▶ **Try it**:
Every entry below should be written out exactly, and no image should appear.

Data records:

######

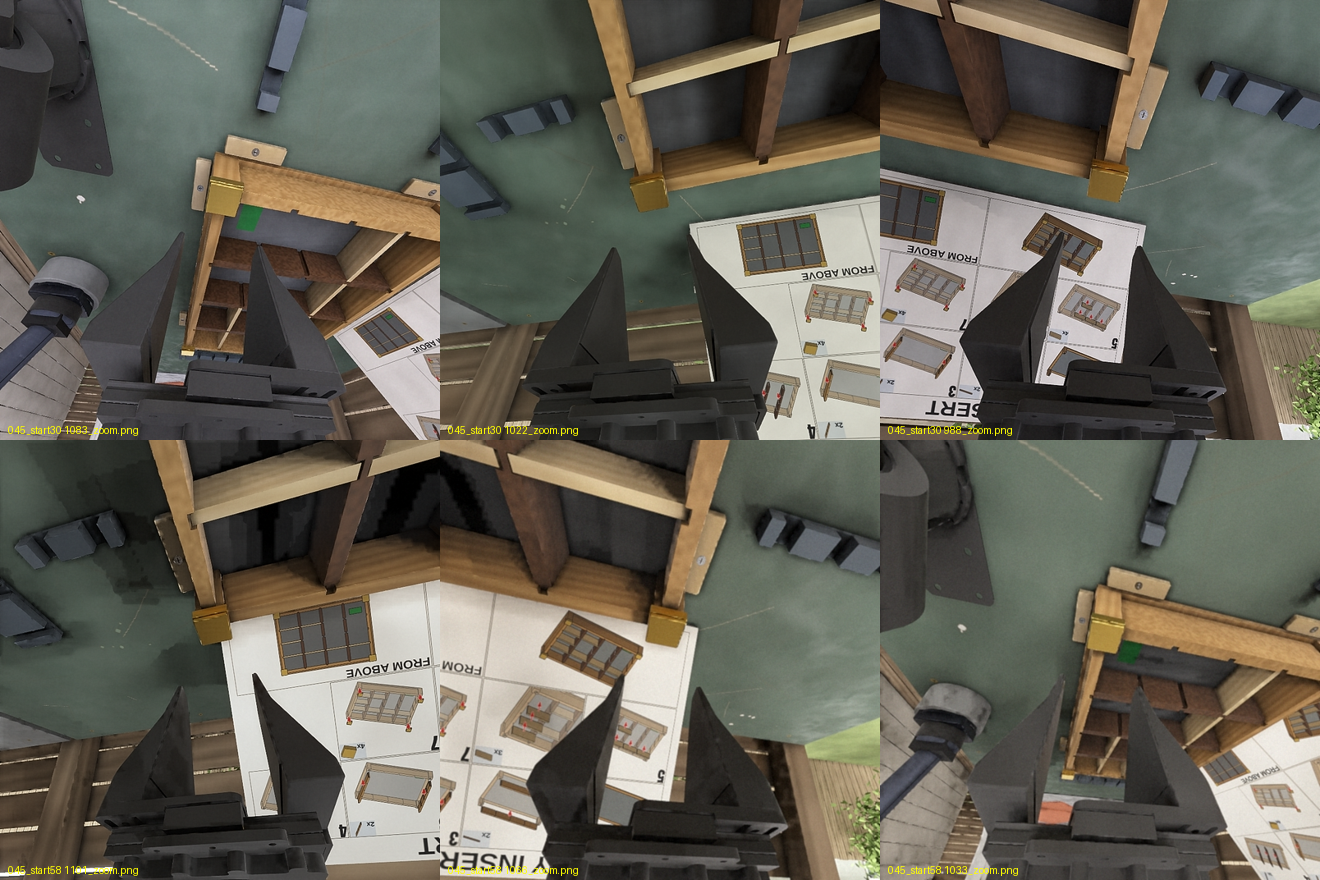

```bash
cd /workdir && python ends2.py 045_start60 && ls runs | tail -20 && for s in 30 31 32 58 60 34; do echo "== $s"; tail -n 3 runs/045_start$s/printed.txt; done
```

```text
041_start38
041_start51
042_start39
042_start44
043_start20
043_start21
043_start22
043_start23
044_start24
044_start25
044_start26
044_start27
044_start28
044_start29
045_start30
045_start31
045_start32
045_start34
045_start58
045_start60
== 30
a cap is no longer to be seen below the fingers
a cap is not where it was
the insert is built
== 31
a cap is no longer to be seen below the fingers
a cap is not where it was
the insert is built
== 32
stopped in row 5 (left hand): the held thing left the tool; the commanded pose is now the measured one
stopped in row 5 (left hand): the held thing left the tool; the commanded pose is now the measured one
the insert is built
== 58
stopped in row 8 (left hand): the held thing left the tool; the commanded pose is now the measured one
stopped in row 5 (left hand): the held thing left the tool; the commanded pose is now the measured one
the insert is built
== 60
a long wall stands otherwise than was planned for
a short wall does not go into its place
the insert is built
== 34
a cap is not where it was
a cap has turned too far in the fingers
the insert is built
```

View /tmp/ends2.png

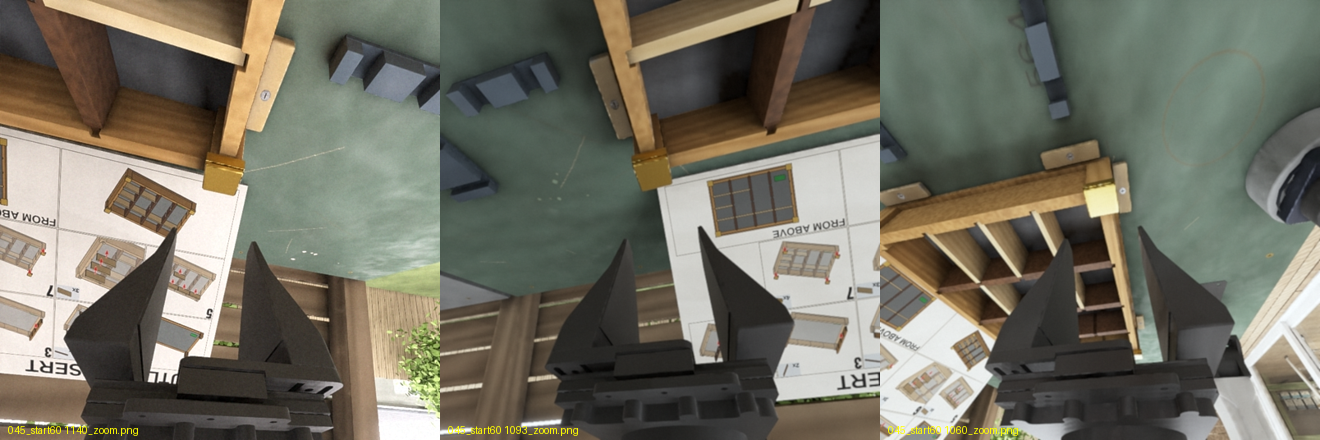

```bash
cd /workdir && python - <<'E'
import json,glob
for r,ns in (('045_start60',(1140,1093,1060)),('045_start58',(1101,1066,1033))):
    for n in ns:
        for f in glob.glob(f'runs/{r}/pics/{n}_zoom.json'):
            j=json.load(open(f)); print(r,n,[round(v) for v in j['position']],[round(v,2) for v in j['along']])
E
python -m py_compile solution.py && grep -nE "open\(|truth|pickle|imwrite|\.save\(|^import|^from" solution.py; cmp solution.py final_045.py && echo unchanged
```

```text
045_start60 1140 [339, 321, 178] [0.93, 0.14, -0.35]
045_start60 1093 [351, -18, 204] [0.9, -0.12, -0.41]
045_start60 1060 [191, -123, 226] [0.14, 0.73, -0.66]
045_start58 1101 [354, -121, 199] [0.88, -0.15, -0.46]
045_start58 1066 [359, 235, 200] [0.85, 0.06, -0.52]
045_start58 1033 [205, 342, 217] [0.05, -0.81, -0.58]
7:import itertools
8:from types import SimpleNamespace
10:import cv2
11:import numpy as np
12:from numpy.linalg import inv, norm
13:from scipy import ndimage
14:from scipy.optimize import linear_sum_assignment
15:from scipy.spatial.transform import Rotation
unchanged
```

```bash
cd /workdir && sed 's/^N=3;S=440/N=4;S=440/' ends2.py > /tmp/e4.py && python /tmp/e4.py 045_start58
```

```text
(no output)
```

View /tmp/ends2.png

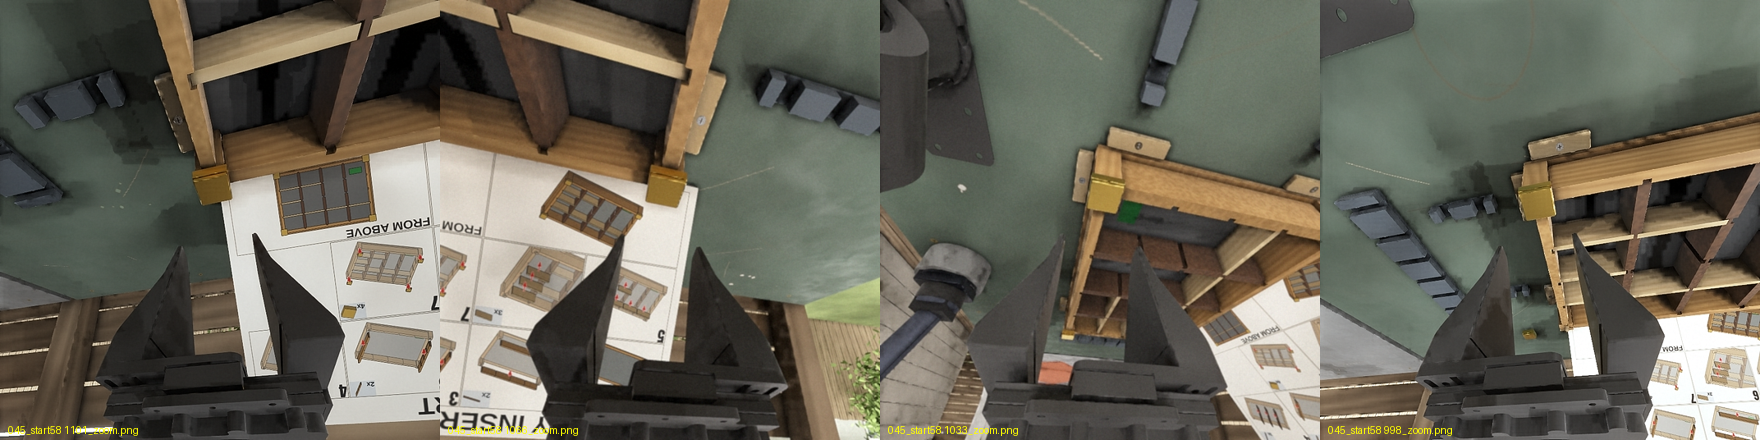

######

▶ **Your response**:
```bash
cd /workdir && python ends2.py 045_start60 && ls runs | tail -20 && for s in 30 31 32 58 60 34; do echo "== $s"; tail -n 3 runs/045_start$s/printed.txt; done
```

```text
041_start38
041_start51
042_start39
042_start44
043_start20
043_start21
043_start22
043_start23
044_start24
044_start25
044_start26
044_start27
044_start28
044_start29
045_start30
045_start31
045_start32
045_start34
045_start58
045_start60
== 30
a cap is no longer to be seen below the fingers
a cap is not where it was
the insert is built
== 31
a cap is no longer to be seen below the fingers
a cap is not where it was
the insert is built
== 32
stopped in row 5 (left hand): the held thing left the tool; the commanded pose is now the measured one
stopped in row 5 (left hand): the held thing left the tool; the commanded pose is now the measured one
the insert is built
== 58
stopped in row 8 (left hand): the held thing left the tool; the commanded pose is now the measured one
stopped in row 5 (left hand): the held thing left the tool; the commanded pose is now the measured one
the insert is built
== 60
a long wall stands otherwise than was planned for
a short wall does not go into its place
the insert is built
== 34
a cap is not where it was
a cap has turned too far in the fingers
the insert is built
```

View /tmp/ends2.png


```bash
cd /workdir && python - <<'E'
import json,glob
for r,ns in (('045_start60',(1140,1093,1060)),('045_start58',(1101,1066,1033))):
    for n in ns:
        for f in glob.glob(f'runs/{r}/pics/{n}_zoom.json'):
            j=json.load(open(f)); print(r,n,[round(v) for v in j['position']],[round(v,2) for v in j['along']])
E
python -m py_compile solution.py && grep -nE "open\(|truth|pickle|imwrite|\.save\(|^import|^from" solution.py; cmp solution.py final_045.py && echo unchanged
```

```text
045_start60 1140 [339, 321, 178] [0.93, 0.14, -0.35]
045_start60 1093 [351, -18, 204] [0.9, -0.12, -0.41]
045_start60 1060 [191, -123, 226] [0.14, 0.73, -0.66]
045_start58 1101 [354, -121, 199] [0.88, -0.15, -0.46]
045_start58 1066 [359, 235, 200] [0.85, 0.06, -0.52]
045_start58 1033 [205, 342, 217] [0.05, -0.81, -0.58]
7:import itertools
8:from types import SimpleNamespace
10:import cv2
11:import numpy as np
12:from numpy.linalg import inv, norm
13:from scipy import ndimage
14:from scipy.optimize import linear_sum_assignment
15:from scipy.spatial.transform import Rotation
unchanged
```

```bash
cd /workdir && sed 's/^N=3;S=440/N=4;S=440/' ends2.py > /tmp/e4.py && python /tmp/e4.py 045_start58
```

```text
(no output)
```

View /tmp/ends2.png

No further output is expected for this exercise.